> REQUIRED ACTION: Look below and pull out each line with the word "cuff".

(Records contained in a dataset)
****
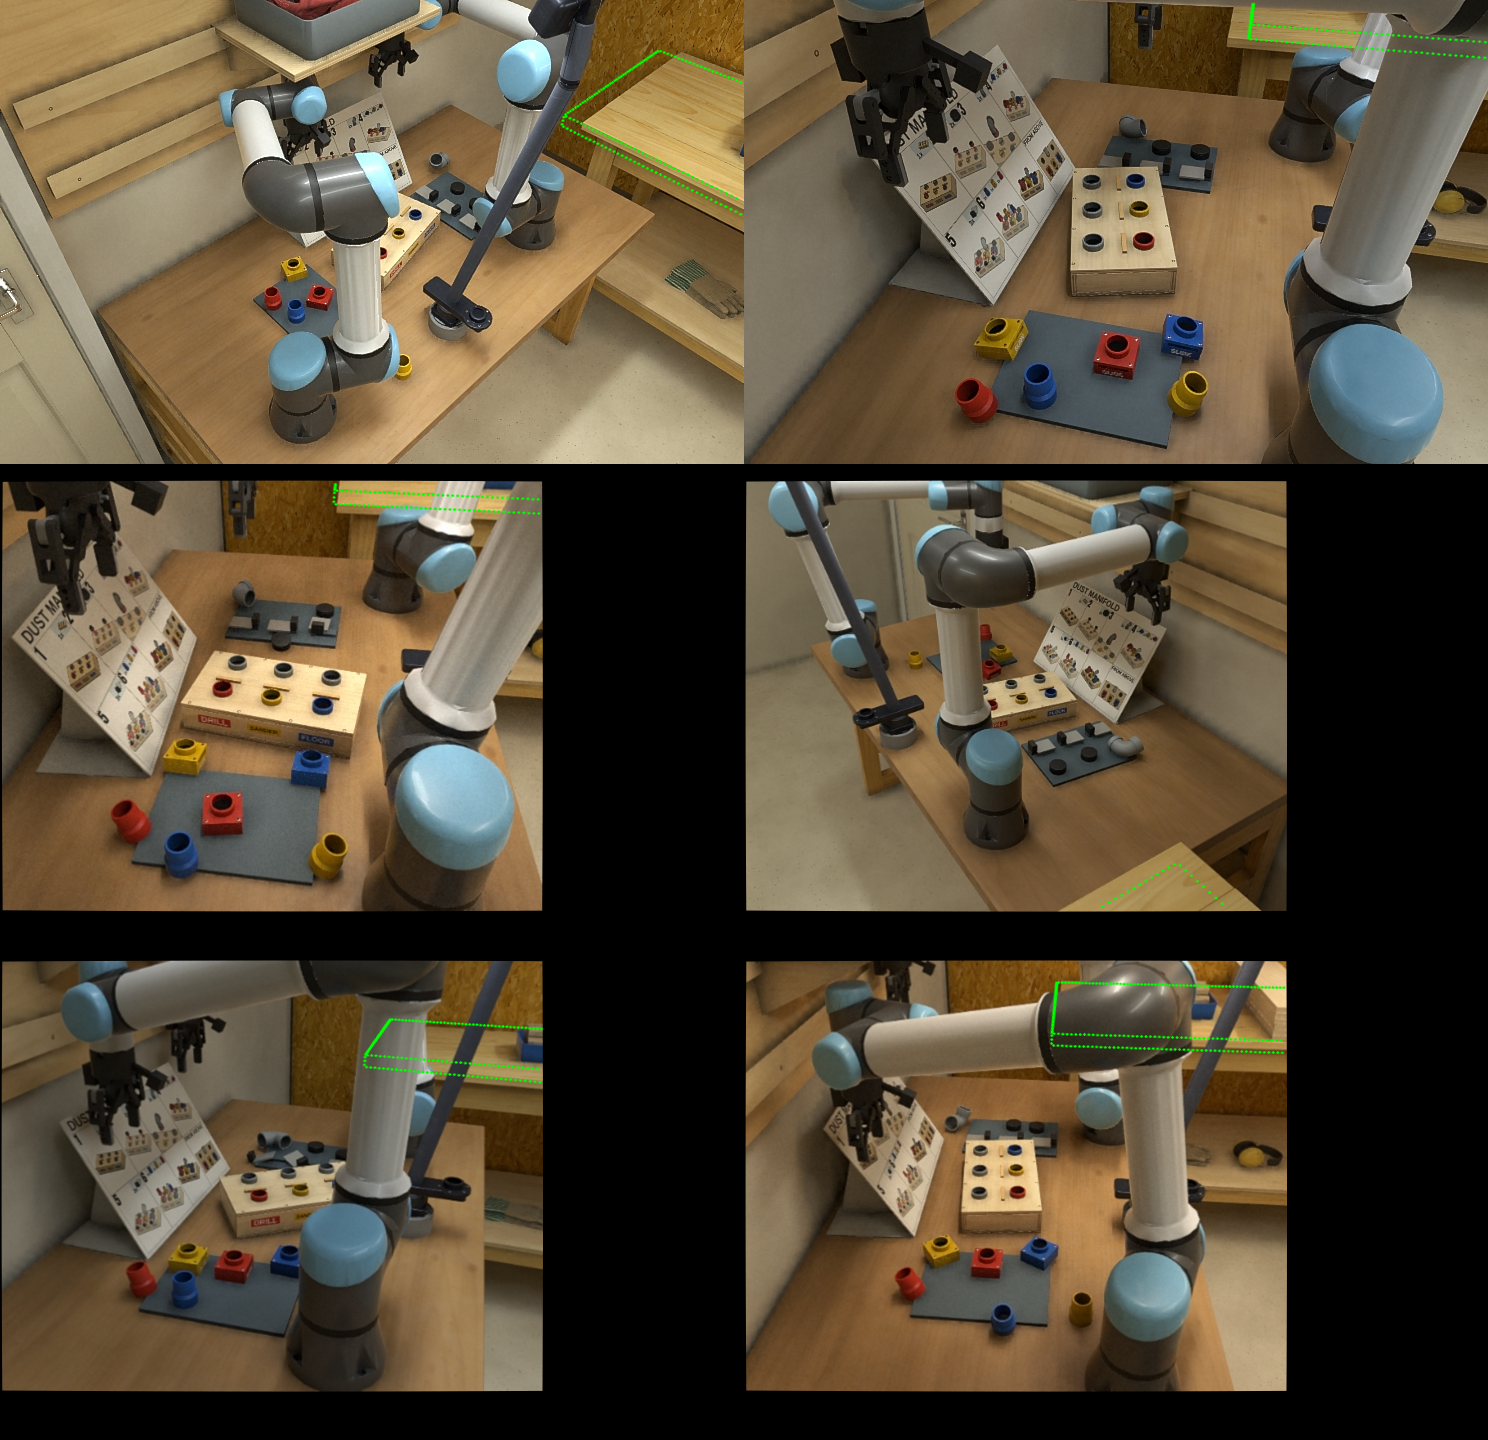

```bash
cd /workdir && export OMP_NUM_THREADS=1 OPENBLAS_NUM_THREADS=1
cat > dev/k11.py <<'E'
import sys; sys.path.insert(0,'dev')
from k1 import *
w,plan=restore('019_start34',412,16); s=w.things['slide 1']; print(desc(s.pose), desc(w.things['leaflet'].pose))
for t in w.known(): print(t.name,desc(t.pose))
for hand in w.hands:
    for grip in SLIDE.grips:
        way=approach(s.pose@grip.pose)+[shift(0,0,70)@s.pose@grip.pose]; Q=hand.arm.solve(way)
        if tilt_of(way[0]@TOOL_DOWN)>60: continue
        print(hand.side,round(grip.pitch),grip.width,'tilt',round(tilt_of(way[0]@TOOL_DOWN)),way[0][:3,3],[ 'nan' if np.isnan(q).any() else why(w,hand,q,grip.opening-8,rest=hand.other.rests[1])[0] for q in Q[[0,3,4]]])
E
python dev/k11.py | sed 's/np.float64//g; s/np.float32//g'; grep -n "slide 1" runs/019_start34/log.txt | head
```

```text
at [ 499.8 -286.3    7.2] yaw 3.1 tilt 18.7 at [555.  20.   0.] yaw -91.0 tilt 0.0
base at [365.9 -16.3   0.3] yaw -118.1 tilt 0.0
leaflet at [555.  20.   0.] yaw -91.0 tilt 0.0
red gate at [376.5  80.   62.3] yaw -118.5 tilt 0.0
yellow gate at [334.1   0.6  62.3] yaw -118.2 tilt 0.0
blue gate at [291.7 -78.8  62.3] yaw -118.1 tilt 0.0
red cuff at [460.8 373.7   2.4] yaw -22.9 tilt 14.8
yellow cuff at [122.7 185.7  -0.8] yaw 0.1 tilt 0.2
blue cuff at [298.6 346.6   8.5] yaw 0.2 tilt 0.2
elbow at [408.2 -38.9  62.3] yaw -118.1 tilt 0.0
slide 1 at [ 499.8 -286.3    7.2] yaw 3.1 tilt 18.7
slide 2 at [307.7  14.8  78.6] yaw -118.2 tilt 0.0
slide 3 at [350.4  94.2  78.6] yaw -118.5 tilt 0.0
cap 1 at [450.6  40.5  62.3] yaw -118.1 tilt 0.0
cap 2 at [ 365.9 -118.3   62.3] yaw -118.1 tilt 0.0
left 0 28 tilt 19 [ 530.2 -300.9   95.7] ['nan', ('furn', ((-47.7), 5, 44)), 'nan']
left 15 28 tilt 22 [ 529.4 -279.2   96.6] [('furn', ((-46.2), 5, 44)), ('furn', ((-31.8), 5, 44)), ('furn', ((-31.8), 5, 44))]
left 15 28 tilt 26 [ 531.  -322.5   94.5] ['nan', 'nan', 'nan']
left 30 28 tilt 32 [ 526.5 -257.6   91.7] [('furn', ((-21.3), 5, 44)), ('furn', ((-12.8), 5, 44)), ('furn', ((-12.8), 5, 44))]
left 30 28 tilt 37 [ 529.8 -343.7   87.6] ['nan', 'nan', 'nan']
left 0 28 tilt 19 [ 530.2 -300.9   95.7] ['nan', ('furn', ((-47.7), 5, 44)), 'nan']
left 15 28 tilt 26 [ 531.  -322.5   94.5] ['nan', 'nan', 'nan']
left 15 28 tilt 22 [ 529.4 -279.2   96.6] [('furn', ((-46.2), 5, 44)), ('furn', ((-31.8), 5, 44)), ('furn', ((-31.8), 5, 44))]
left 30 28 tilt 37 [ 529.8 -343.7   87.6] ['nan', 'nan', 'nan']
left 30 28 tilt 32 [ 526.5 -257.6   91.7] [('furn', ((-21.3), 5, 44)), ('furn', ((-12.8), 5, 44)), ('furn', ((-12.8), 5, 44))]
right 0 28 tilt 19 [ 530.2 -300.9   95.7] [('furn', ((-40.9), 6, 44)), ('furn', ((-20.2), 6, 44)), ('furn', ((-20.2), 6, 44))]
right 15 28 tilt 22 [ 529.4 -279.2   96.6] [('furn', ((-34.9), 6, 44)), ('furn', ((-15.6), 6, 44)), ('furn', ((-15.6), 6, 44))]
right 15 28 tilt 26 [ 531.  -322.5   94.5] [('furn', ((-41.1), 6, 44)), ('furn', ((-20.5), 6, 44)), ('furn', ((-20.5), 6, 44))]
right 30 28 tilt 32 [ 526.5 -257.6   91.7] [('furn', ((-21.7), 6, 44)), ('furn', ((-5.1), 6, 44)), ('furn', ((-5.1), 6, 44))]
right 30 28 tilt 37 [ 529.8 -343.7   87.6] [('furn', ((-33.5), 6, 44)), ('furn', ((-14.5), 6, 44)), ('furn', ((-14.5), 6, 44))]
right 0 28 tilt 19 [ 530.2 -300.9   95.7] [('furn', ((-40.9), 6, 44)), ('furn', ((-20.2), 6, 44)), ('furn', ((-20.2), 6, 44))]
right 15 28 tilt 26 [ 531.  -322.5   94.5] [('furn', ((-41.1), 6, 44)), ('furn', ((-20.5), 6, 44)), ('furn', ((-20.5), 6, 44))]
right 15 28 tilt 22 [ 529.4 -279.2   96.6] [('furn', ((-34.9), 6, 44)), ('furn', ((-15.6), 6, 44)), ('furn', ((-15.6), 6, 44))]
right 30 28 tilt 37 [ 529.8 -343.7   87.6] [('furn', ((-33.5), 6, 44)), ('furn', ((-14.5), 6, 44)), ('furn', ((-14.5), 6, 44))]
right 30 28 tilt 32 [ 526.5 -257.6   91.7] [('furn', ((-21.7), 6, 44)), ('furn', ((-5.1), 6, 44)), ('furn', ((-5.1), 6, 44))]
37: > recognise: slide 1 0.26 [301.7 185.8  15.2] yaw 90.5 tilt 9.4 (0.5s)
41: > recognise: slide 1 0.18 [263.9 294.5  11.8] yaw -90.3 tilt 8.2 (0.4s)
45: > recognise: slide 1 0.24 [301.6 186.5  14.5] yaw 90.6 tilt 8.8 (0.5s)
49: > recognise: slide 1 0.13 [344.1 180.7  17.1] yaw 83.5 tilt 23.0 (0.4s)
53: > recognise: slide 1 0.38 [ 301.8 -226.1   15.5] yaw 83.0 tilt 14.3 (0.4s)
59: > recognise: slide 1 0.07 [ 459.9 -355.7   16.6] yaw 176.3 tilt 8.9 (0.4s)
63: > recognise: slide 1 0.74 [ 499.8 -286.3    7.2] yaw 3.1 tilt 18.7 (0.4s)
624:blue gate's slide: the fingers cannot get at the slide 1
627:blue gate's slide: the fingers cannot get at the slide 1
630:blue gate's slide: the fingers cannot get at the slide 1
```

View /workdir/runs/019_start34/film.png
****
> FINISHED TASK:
red cuff at [460.8 373.7   2.4] yaw -22.9 tilt 14.8
yellow cuff at [122.7 185.7  -0.8] yaw 0.1 tilt 0.2
blue cuff at [298.6 346.6   8.5] yaw 0.2 tilt 0.2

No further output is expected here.